Rien n’y fait, rien n’y fera. Quelles que soient les objections scientifiques aux sondages sur la primaire socialiste, ils continueront jusqu’au scrutin. Sans doute, le nouveau sondage Ipsos-Logica-Le Monde-Radio France et France Télévisions, a-t-il relevé le nombre des sondés pour atteindre un chiffre moins « riquiqui » de sympathisants de gauche ou socialistes « certains » d’aller voter. Surenchère. Le Monde revendique 3677 personnes pour le sondage réalisé en août 2011 [1] , 4742 pour celui réalisé en septembre [2]. Jusqu’où iront-ils ? En l’occurrence, en ayant fait passer le chiffre des sondés certains de voter à la primaire de 404 à 574, ils pensent sûrement faire tomber l’objection des marges d’erreur colossales. Ce n’est pas le cas.
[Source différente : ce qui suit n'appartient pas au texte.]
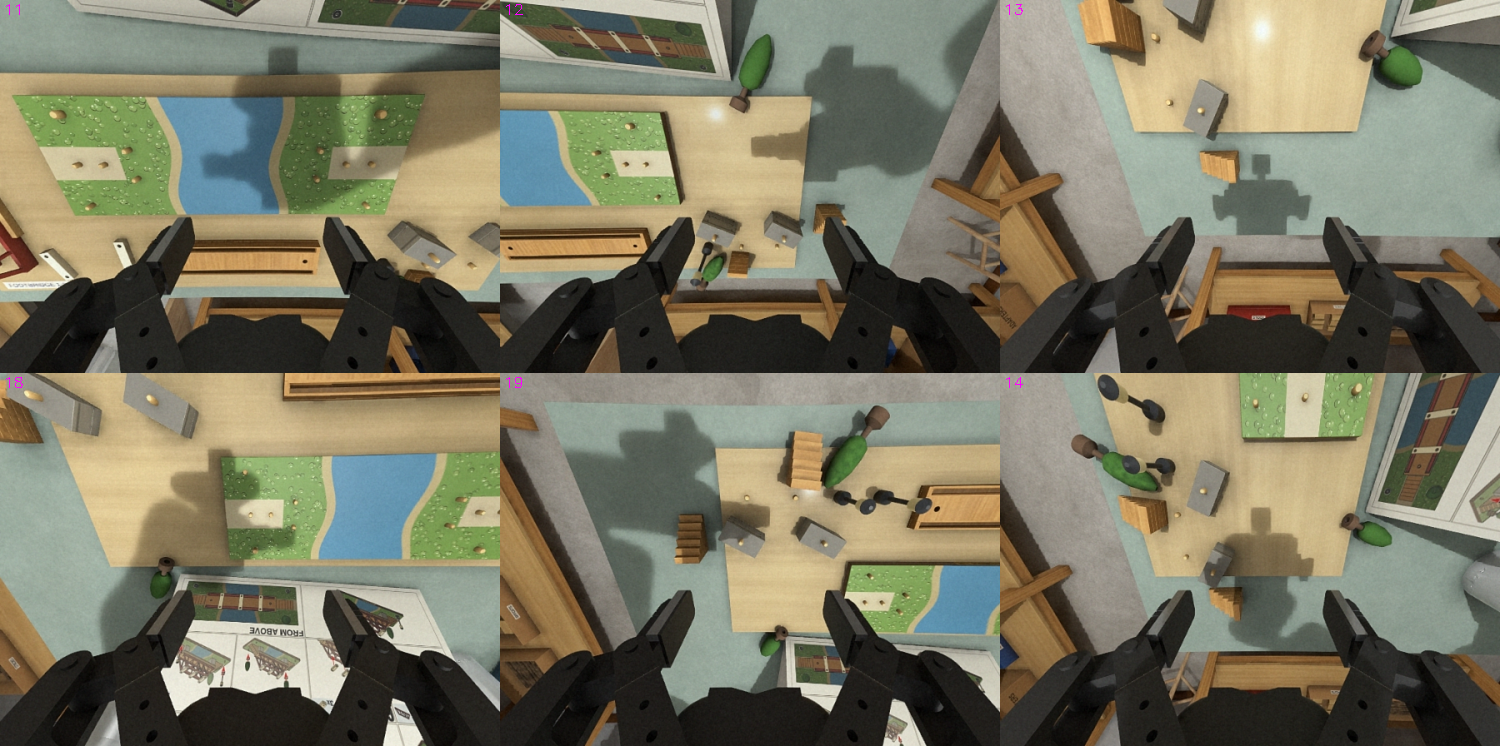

Plus de 500 électeurs non pas certains mais très incertains, c’est encore trop peu. Surtout pour les candidats qui obtiennent peu de suffrages. Il est vrai qu’ils n’intéressent pas. Surtout, ce n’est pas le problème. Pour parler de marge d’erreur, par analogie avec les échantillons aléatoires alors qu’il s’agit d’échantillon par quota, il faudrait que le sous échantillon soit représentatif. On n’a aucun moyen de le savoir. En gros, si cela marche pour l’ensemble, pourquoi cela ne marcherait-il pas pour une partie ? On ne peut pourtant estimer quantitativement une marge d’erreur pour un échantillon spontané [3] au sein d’un échantillon par quota. Autre « détail » : les déclarations ne sont pas redressées comme on le fait habituellement dans les sondages électoraux. On n’en parlera pas. Quant au biais idéologique de ce type de sondage, selon la théorie de l’électeur médian, il n’en est pas question. Il ne peut en être question.
En accroissant aussi significativement la population d’enquête, le 36e sondage révèle un autre problème. 4742 sondés ! Qu’est-ce qui justifie une telle débauche de moyens ? Car un tel sondage coûte cher. Quel est l’intérêt qui peut commander une telle dépense ? Sûrement pas l’intérêt scientifique. A peine publiées, les informations sont obsolètes. Il faut donc savoir qui paie. Sauf commanditaire caché, le premier financier est Logica Business Consulting. Que vient faire cette entreprise dans le financement régulier des sondages ?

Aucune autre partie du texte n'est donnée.